Each president brings to the White House a distinct set of personal characteristics and a preferred leadership style, but just how much have individual presidents shaped domestic policy? To understand and assess what factors determine one president’s success and another’s limited accomplishments, it is important to examine both the individual’s leadership roles and the circumstances that shape opportunities for success. This book systematically examines the first terms of every president from FDR to Obama and assesses leadership style, the policy agenda, and the “political opportunity” facing each president. The success of each president in bringing about landmark legislation and other policy change is shown to hinge on the opportunities facing each president, his leadership style, and finally, his skill managing a variety of institutional and public relationships. Not all presidents are created equal, but some can implement strategies to overcome formidable obstacles, rising into the vaunted ranks of the “Great Presidents.”

The second edition of this timely book adds chapters on George W. Bush and Barack Obama and focuses on the significant domestic policy challenges of their respective times. Tax cuts, education policy, and homeland security are featured for the Bush era, while health care reform, economic policy initiatives, immigration, and gun control are highlights for Obama. Both offer insights into contemporary presidential leadership in a highly partisan age. In addition, the authors have reconfigured the analytical framework of the book to take into account the “dynamic opportunity structure” that emerged during the George W. Bush administration.

Questions the book addresses include:

  • How can we judge which presidents are great when they come to office under different circumstances?
  • What circumstances give new presidents more or less power?
  • What are the true determinants of “presidential greatness”?

Author Info

Michael A. Genovese is Director of the Institute for Leadership Studies and holds the Loyola Chair of Leadership as Professor of Political Science at Loyola Marymount University in Los Angeles. He received his PhD in political science from the University of Southern California and has authored over 30 books and edits a series on the presidency. Genovese has won numerous awards for outstanding teaching and scholarship.

Todd L. Belt is Professor of Political Science at the University of Hawai’i at Hilo. He received his PhD at the University of Southern California. He is the coauthor of the books We Interrupt This Newscast: How to Improve Local News and Win Ratings, Too and Getting Involved: A Guide to Student Citizenship.

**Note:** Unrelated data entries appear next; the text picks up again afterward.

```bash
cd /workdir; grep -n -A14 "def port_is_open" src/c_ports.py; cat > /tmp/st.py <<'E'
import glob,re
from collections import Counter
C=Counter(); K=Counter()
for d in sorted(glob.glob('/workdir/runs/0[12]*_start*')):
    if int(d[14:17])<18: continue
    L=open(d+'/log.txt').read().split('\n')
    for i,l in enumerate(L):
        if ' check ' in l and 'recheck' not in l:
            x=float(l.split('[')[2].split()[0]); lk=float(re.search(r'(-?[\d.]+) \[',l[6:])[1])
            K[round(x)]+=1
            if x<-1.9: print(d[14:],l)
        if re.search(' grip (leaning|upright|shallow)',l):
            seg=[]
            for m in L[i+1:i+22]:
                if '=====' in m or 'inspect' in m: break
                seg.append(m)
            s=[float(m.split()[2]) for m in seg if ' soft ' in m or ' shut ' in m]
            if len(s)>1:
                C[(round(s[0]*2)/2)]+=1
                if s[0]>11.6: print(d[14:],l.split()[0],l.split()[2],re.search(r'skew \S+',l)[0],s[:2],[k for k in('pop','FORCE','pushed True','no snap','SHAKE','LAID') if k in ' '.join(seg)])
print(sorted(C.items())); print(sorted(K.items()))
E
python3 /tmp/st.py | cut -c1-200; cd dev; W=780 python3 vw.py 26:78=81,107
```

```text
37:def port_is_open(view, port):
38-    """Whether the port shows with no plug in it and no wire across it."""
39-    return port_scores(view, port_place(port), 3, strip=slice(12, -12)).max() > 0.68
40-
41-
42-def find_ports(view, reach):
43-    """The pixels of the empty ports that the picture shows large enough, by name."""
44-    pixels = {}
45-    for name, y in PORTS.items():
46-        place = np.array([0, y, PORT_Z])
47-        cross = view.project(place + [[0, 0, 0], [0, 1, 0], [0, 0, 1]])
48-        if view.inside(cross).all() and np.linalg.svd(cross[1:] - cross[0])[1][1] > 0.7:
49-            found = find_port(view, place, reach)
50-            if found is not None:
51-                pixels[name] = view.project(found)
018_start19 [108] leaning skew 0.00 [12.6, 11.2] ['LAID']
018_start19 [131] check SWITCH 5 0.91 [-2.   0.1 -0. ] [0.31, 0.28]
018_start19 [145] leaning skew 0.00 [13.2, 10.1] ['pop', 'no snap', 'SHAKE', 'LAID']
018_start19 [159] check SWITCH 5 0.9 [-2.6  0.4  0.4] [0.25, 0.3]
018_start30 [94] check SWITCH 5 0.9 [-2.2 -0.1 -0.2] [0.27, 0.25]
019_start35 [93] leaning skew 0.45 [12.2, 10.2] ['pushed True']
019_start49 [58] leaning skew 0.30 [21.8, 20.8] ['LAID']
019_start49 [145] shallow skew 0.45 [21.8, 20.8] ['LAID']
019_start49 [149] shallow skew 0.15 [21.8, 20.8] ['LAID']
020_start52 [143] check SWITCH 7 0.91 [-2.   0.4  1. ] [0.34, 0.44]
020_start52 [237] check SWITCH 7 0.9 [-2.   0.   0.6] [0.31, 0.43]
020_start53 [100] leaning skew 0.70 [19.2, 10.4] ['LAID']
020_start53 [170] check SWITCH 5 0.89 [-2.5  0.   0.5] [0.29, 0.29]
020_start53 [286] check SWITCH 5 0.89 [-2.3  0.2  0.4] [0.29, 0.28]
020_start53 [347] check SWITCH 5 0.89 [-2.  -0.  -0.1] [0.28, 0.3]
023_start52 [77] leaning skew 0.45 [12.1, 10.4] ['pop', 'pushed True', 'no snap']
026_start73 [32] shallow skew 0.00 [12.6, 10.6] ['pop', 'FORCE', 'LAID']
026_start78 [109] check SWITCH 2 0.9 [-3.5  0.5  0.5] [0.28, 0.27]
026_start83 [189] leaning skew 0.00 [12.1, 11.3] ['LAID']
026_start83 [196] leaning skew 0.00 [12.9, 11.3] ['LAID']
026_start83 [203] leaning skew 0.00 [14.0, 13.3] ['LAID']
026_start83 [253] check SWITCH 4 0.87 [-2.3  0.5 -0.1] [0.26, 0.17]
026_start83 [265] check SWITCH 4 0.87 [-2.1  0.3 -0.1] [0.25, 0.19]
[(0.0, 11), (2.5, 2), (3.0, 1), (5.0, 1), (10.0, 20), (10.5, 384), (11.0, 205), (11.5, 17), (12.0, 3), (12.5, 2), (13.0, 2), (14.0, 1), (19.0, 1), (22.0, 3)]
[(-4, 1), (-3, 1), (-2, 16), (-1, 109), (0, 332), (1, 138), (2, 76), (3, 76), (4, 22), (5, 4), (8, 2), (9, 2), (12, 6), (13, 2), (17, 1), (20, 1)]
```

William W. Lammers (late) was Professor of Political Science at the University of Southern California. He was an authority on presidential politics and federal policies toward the aging, and he dedicated his research to American political processes and public policy formation. His books include Presidential Politics: Patterns and Prospects and Public Policy and the Aging.


Praise for the New Edition:

"this new edition adds George W. Bush's and Barack Obama's presidencies...The authors argue that, given their levels of opportunity, different presidents overachieved while others underachieved...This book is clearly written, easy to understand, and full of interesting anecdotes to help support its arguments. Summing Up: Highly recommended. General readers and undergraduate students."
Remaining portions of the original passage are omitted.